Быть закатом полным – значит духам зренья быть под стать, размешаться там, где начат звук о смысле; перестать тонкой струйкой истекать.

Карьер

Вот история об известняке, которая есть настоящее время.

Июль, распустивший лохмы зноя – в их путанке прозрачные пчелы пахтают свет. Заброшенный карьер, на дне – дожди, свитые в озеро. На озере остров – горб или гроб кита. Или пьющего диплодока. Глушь совершенная, хотя до поселка пять километров. Иногда сквозь щебет стрижей высоко-высоко истребители мелком кроят на созвездья небо. И только спустя забывание, рокоча, медлят валко фантомы сверхзвука.

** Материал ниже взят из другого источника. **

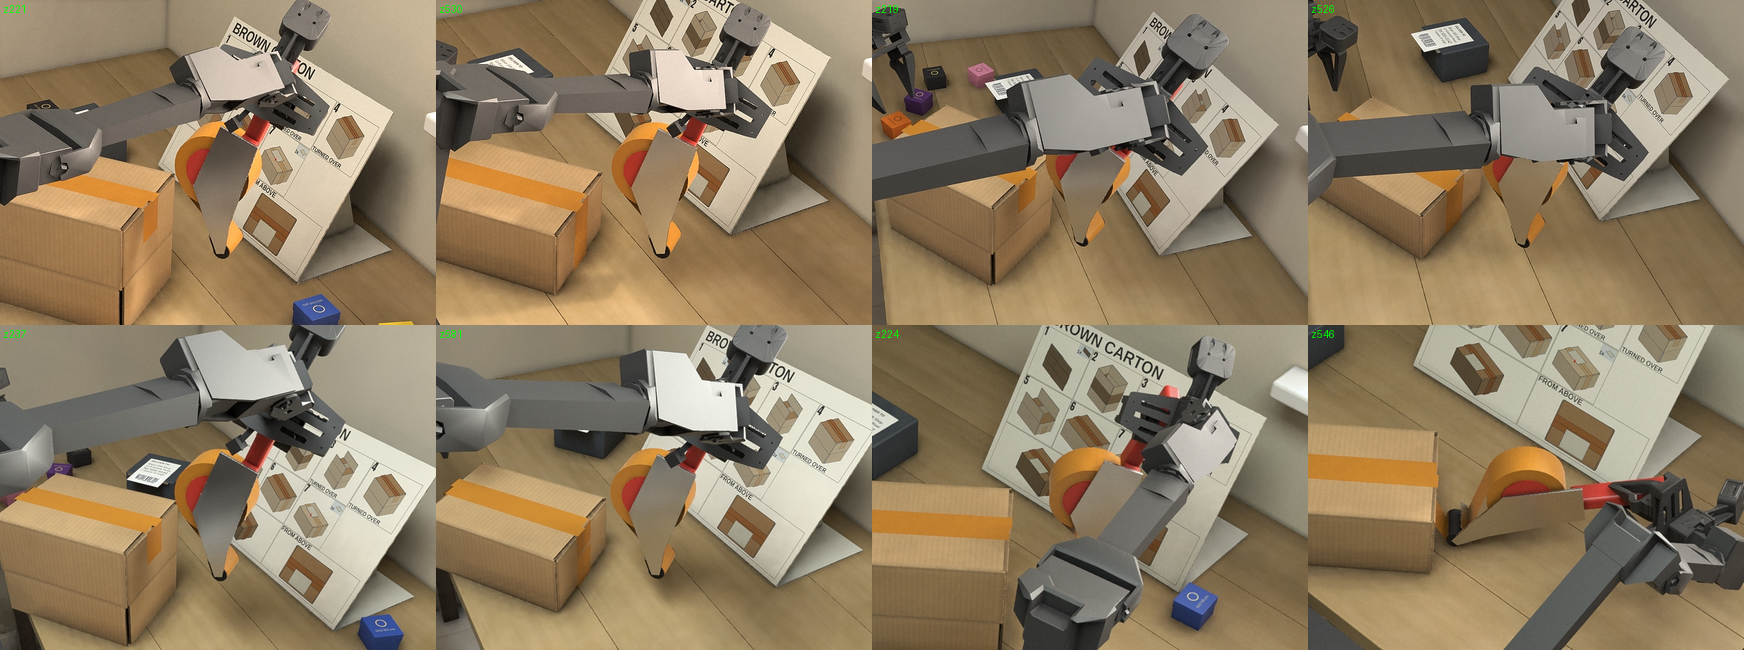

Карась, залитый серебром, берет зевком пустой крючок, как надежду. К концу дня золотая рыба, барахтаясь в облачных сетях, всплывает обугленным телескопом к ночи. Вглядываясь, рыба пускает пузыри галактик, и зрение ее, перекипев, пучится пядью, продлевая на ощупь сумрак. Светило, просыпав плавник, перо, наконец усаживается где-то за раем.

Хотя и спокоен, говоря это, вместе с словами я сплевываю, как крошево зубов, тысячелетья, и рот мой полон закатом, сокрушенный солнечною печатью.

Теперь – вся ночь предстоит на берегу под ивой (willow, вдовушка, weep for me, как когда-то в детстве с пластинки меня баюкала нянюшка Билли, – и я умирал, засыпая, от бессмысленного желания), – на берегу, под ивой, на дне известнякового карьера: подобно братцу-месяцу вверху, обливаясь надвое отсветом костра и коцитом внешней темени. Иногда вопль выпи наотмашь вышвыривал из уюта дремы в навзничь сознанья.

Беспричинный страх в безлюдных местах похож на именины.

Три лета жизни Следопыт провел в этом подмосковном карьере, посвящая рассвет известняку, начиная карабкаться вместе с лучами. Что он искал – десятки раз в день прикладывая ладонь к известняку, как морскую звезду? Один отпечаток.

К обеду спускался к озеру и, если верша пуста, удил рыбу, потрошил и пек на камнях без соли. Неудобная пища парила из ладони в ладонь, похожа вблизи на гребенку барханов.

Когда солнце склонялось на четверть, он вновь вползал в ажурные зенки гигантских стрекоз – их крылья нависали сетчатыми пластами, крошились под пальцами стремительным, как обморок, падением… И тогда помогала стропой какая-нибудь березка или – только – пучок полыни, воняющий Сечью.

Время от времени, усаживаясь в кавернах стрекозьих челюстей, он отдыхал, отделяя свой взгляд в свободное парение. Отдалившись, зрение, как маяк, посылало правдивое изображение: обвал породы над темно-зеленым глазом, всматривающимся в недра.

Иногда, опрокинувшись, в окуляре окоема он видел себя, который, вторя истребителю, прохладно плыл на водной изнанке зноя по направлению к зрачку.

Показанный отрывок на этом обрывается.